Home > Can the big banks be coal free in five years?

Can the big banks be coal free in five years?

18 May 2016

18 May 2016

Whether or not they realised it at the time, Australia’s major banks signed up to some radical changes at the end of 2015. They all came out in support of the goal to hold global warming to below two degrees, recognising the role they had to play in helping the world achieve that goal.

Keeping global warming below 2°C means operating within an extremely strict carbon budget – one where more than 80% of all owned fossil fuel reserves must be kept in the ground. If we can’t burn it, we can’t finance it either so for the banks being committed to the 2°C global warming limit means getting out of fossil fuels in a matter of years.

Can it be done? That’s not really a question any of us have the luxury of answering, given that if we blow the carbon budget we face runaway climate change. We simply have to. Market Forces is calling on Australia’s major banks to:

  • end lending that enables the expansion of the fossil fuel industry,
  • reduce exposure to coal within five years
  • reduce exposure to all fossil fuels to zero by 2030

Getting to zero coal exposure in five years by doing nothing

As the most greenhouse-intensive fossil fuel it is likely – and logical – that coal is phased out fastest, closely followed by other fossil fuels. Australia’s big four banks have loaned over $20 billion to coal in Australia since 2008 but when we take a closer look at these deals, many of them mature after only a few years.

If the banks do nothing at all, simply allowing their current coal loans to mature without refinancing or making any new deals, all but CommBank would have zero debt exposure to the industry by early 2021. At that point, only CommBank’s long-term $59 million loan to Loy Yang B power station in Victoria would be outstanding, due to expire in 2026.

Of course, we’re not advocating the banks do nothing at all.
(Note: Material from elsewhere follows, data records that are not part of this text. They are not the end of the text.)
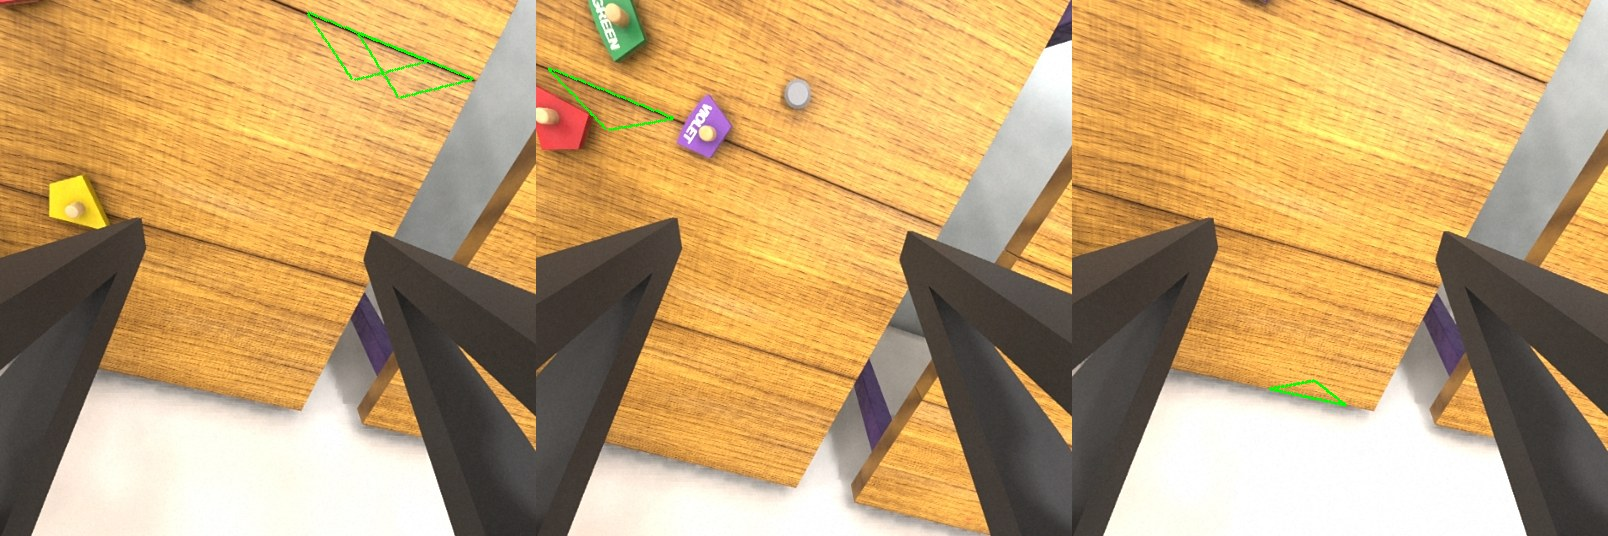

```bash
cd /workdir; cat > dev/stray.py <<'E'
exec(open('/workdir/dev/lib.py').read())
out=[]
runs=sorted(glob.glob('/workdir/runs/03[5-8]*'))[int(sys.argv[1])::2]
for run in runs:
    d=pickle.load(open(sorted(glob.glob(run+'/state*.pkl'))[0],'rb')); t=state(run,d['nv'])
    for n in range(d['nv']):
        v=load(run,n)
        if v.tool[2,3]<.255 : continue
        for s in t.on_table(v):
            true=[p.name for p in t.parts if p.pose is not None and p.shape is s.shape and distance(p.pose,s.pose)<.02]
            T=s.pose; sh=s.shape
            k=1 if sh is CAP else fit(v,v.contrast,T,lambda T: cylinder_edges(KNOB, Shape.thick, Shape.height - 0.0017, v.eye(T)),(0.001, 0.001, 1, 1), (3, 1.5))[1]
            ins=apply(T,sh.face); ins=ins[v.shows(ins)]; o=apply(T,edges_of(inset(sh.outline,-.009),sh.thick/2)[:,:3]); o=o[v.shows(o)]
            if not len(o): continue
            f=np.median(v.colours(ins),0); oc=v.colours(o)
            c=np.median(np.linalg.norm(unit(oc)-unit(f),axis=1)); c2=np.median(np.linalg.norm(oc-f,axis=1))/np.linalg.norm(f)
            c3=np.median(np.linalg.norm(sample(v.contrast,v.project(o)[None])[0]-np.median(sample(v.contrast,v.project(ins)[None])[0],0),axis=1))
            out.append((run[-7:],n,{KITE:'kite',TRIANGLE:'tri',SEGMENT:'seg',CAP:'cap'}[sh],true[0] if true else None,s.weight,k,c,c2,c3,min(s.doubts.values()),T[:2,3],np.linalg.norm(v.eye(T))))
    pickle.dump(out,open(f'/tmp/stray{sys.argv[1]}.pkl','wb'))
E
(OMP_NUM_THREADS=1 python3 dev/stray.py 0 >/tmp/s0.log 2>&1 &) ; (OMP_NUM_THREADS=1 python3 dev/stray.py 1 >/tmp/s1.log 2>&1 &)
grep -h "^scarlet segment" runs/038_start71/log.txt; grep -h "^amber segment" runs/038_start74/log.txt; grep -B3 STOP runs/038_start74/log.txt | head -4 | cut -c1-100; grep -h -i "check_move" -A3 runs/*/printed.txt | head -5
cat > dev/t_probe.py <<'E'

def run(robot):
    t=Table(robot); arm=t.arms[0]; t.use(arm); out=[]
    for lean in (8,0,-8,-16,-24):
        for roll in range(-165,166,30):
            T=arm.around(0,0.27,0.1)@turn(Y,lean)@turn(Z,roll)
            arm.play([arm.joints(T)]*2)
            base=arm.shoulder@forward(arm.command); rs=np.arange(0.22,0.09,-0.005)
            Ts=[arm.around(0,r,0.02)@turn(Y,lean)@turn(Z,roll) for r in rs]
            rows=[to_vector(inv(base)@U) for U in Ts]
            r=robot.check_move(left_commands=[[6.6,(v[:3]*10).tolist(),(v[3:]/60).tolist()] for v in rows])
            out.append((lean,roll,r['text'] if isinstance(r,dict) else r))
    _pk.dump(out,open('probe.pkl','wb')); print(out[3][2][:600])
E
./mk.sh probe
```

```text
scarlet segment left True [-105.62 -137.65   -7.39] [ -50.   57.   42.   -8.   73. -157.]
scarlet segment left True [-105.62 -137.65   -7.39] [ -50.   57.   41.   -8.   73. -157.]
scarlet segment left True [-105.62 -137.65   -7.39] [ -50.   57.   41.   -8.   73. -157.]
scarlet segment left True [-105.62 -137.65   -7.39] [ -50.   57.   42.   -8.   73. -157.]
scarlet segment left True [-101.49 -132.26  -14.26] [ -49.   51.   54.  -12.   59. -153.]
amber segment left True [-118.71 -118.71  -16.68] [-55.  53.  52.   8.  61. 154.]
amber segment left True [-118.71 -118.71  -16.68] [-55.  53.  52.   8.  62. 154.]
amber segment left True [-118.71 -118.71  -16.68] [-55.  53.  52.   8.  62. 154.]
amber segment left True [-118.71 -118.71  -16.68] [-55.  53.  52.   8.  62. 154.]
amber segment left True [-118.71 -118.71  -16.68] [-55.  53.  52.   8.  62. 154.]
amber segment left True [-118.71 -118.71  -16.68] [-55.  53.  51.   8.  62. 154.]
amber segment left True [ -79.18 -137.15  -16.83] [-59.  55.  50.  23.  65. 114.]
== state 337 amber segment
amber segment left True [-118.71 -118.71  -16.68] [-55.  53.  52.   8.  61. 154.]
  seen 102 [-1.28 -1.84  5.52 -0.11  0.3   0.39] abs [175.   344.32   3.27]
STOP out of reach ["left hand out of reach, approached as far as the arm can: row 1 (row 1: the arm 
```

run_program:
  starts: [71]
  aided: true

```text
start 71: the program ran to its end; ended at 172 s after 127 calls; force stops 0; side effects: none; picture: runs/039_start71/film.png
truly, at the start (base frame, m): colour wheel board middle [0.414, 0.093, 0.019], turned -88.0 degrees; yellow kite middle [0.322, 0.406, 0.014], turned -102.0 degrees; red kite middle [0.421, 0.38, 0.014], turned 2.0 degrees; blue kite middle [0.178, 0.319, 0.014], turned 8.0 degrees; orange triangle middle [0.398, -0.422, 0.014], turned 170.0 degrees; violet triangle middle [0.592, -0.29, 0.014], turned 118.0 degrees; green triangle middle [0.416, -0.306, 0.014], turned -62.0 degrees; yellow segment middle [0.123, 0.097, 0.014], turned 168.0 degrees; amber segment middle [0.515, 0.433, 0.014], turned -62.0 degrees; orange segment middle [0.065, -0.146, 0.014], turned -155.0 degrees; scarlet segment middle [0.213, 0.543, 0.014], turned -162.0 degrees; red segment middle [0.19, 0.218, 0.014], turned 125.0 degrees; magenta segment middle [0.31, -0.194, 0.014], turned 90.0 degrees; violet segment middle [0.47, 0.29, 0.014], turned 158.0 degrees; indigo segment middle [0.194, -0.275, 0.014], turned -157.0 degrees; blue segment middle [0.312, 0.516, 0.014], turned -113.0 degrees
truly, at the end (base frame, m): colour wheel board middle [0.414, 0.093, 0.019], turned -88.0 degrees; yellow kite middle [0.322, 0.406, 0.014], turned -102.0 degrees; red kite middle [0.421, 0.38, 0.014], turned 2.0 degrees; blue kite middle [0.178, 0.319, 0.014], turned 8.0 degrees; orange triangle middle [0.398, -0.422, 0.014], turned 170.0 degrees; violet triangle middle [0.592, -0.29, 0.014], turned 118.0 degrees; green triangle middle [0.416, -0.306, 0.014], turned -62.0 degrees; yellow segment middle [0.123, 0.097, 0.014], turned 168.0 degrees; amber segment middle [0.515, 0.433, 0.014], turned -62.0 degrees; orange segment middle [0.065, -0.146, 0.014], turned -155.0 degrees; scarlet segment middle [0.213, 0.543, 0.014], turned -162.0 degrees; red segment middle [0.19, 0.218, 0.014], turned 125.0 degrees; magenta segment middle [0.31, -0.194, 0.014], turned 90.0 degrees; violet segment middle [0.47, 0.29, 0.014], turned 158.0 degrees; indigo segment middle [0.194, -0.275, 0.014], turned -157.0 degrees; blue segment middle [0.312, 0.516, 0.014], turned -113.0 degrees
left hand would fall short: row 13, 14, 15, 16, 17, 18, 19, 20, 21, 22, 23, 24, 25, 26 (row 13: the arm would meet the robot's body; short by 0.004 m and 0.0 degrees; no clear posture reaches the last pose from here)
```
Market Forces and our friends in the environment movement and civil society are urging the banks to actively manage down all exposures to fossil fuels, through debt, asset management and elsewhere, as quickly as possible. At the same time they need to massively increase support – both financial and though advocacy – for renewables and energy efficiency.

No room for current fossil fuels, let alone new coal and gas

Studies have shown that, even without any new construction, emissions from coal-fired power stations in 2030 would still be 150% higher than levels consistent with the less than 2°C target. Rather than facilitating the expansion and extension of the coal industry, we need to be actively shortening its lifespan. Even allowing current coal projects to run their course is inconsistent with our 2°C commitments.

And coal investments aren’t the only ones on the chopping block. The authors of a recent Oxford university report telling us: “If nations are serious about their Paris commitments, then all new investment in energy infrastructure would need to be zero emissions from 2018 onwards.” It can’t be put much more clearly than that – our banks simply cannot continue to invest in fossil fuels. Reducing their exposure to coal by the end of the decade would be a good start, but it needs to be quickly followed by a complete exit from gas and oil as well.

Community holds the power

Customers leaving their banks in protest over their fossil fuel investments. Click here to take action.

It was community pressure saw each of the big four publicly announce support for the 2°C warming limit in 2015. It will be the community who holds the banks accountable to their commitments to see the sorts of changes we need to avoid runaway climate change.

The big four banks have to understand that any decision to prolong their exposure to coal is inconsistent with their 2°C policy statements, and this sort of hypocrisy will not be tolerated. Any loan that expands, or prolongs the banks’ exposure to the fossil fuel industry from now on will be met with a strong public reaction, including customers around Australia publicly closing their accounts.

If you bank with one of the big four, you can add your voice to thousands of others who have pledged to hold their bank accountable. Put your bank on notice, telling them if they continue to choose fossil fuels, you’ll choose another bank. You can also check out our banks comparison table, which lists more than 120 financial institutions and their positions on fossil fuel lending, helping you find a bank that aligns more closely with your values.

Billions of reasons to get out ASAP

There are a couple of important milestones along the road to the end of coal finance, with considerable reductions in exposure projected for mid-2017 and -2018 if the banks avoid new loans to the sector. These points mark the maturity of deals to several projects, including struggling major coal ports and dirty brown coal-fired power stations. For the banks, getting these deals off their loan books would not only help them meet their climate commitments, it would also be a prudent business decision.

With coal consumption in the world’s two largest economies – China and the US – dropping significantly, many financial analysts have concluded that the global thermal coal industry is in structural decline. As countries begin to implement strict emissions policies to meet their Paris Agreement obligations, the writing is on the wall for the future of the coal industry – or the lack thereof.

Banks’ exposure to fossil fuel projects is hurting the planet and potentially their bottom lines. There can be no justification for any of our banks being involved in any future refinancing deal in the coal sector, let alone facilitating a new project.